Central to the method are the elements of respecting the person's choices and absolutely focusing on the positive reasons why a person would want to think or act differently as opposed to hammering away (often with great futility) at points of resistance. The technique puts the "influencee" in a position to convince and influence themselves. The six questions are:
- Why might you change?
- How ready are you to change? (scale of 1 to 10)
- Why didn't you pick a lower number?
- Imagine you've changed. What would the positive outcomes be?
- Why are those outcomes important to you?
- What's the next step, if any?
Pantalon's technique is not foolproof and does rely as all influence does on the individual's openness to be influenced. It is influence we are talking about not coercion.

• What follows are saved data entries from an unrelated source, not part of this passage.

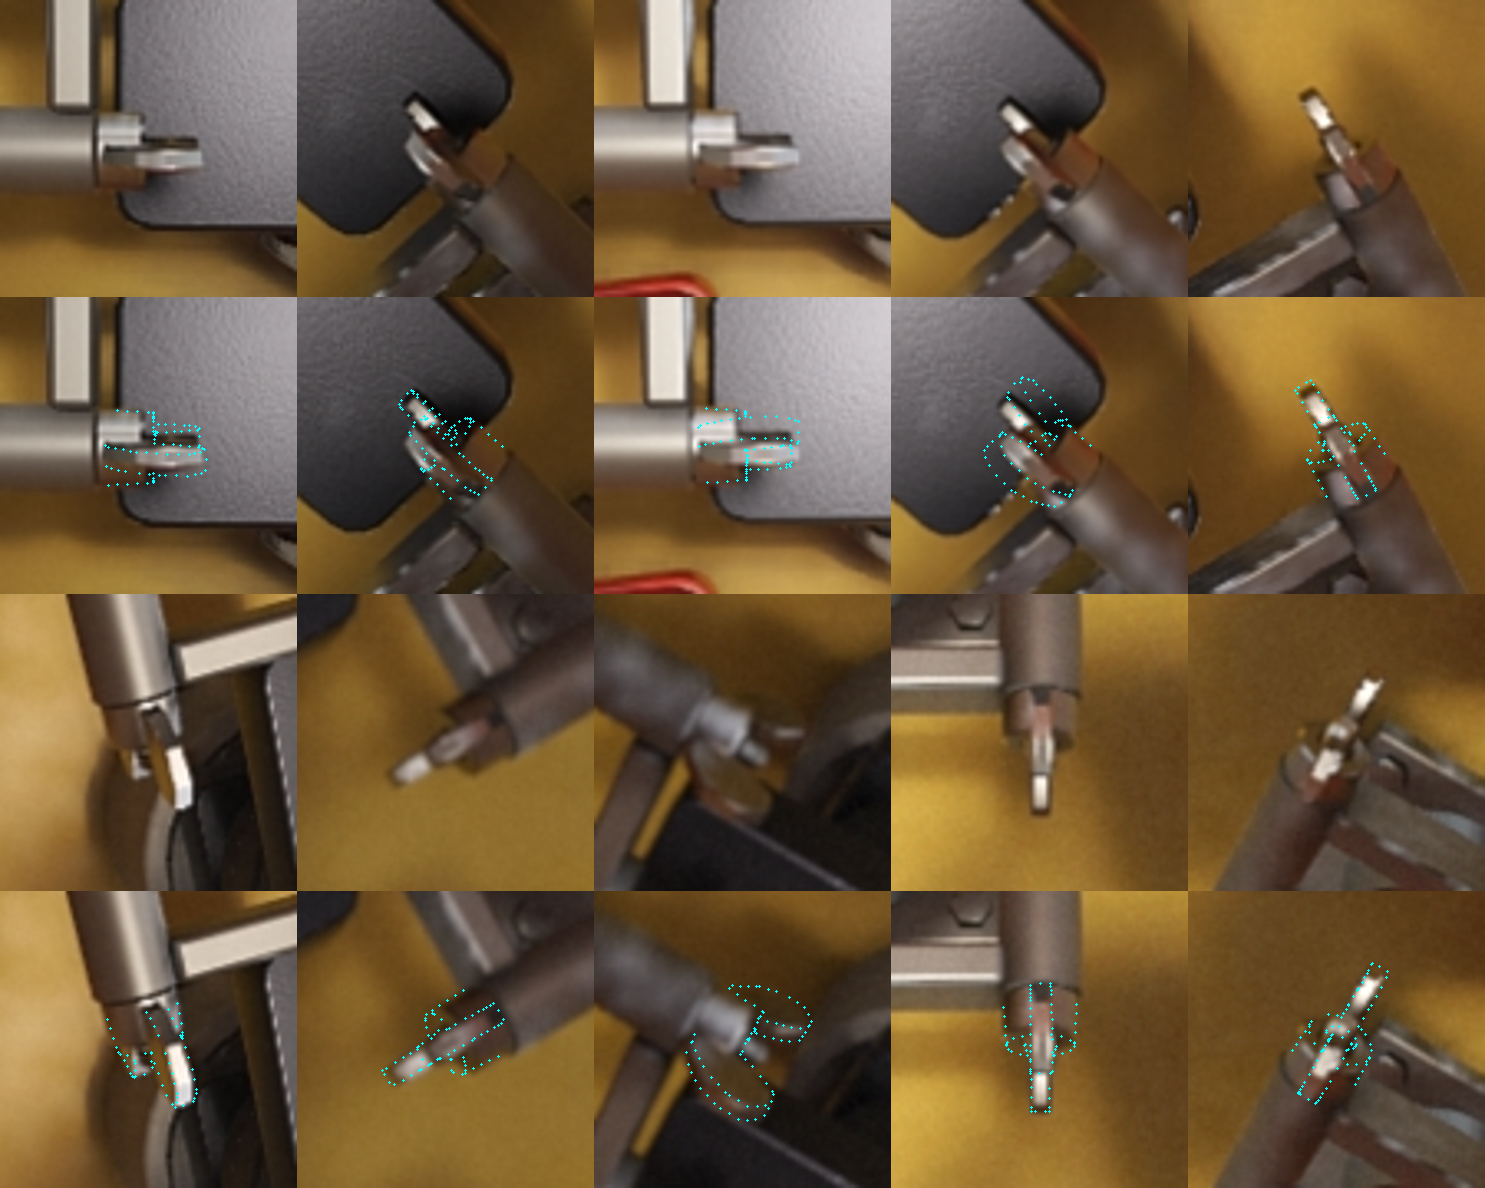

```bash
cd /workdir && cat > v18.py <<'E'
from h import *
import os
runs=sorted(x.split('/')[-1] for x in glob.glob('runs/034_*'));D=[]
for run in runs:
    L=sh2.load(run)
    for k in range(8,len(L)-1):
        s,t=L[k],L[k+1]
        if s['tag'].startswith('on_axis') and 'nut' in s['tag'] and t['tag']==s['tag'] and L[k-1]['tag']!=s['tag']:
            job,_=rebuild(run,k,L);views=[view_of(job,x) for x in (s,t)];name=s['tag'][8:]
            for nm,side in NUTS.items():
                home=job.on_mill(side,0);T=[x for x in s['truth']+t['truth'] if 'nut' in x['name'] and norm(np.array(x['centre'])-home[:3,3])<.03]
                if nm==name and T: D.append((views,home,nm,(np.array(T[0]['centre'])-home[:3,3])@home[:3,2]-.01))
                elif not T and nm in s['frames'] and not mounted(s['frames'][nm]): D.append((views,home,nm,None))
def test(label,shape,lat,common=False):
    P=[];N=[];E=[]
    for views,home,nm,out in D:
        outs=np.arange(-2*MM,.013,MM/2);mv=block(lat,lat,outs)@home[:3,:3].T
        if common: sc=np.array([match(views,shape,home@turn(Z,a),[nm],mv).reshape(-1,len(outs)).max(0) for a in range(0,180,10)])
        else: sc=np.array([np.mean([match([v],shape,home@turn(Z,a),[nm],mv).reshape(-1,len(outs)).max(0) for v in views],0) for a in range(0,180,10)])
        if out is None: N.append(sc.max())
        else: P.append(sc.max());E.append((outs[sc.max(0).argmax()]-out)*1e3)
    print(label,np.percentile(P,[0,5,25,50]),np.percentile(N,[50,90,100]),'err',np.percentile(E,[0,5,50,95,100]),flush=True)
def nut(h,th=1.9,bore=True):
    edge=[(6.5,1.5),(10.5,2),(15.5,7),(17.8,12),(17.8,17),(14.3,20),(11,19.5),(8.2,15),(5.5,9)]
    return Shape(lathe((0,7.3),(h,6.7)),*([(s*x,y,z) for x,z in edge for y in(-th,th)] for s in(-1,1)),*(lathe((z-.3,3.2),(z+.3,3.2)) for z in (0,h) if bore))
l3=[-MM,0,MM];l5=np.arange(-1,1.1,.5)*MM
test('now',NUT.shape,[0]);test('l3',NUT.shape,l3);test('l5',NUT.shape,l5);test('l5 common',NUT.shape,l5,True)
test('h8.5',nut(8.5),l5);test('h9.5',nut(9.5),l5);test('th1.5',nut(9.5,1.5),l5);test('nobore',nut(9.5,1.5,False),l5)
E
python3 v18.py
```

A leader's openness to be influenced is an under-explored area as outlined by organizational psychologist Roger Schwarz in an article in the Harvard Business Review. He offers 4 levels of openness and transparency leaders operating in a more participative management landscape may want to contemplate.
I worked for manager open to being influenced by her staff. She was known for letting us all know that she was open to being convinced and was transparent about what might compel her to be persuaded over to a certain point of view or action. The work was still left to me and my colleagues to do the influencing and make no mistake she was a tough nut to crack but she was brilliant in her strategy strengthen our capability and our confidence at influencing others.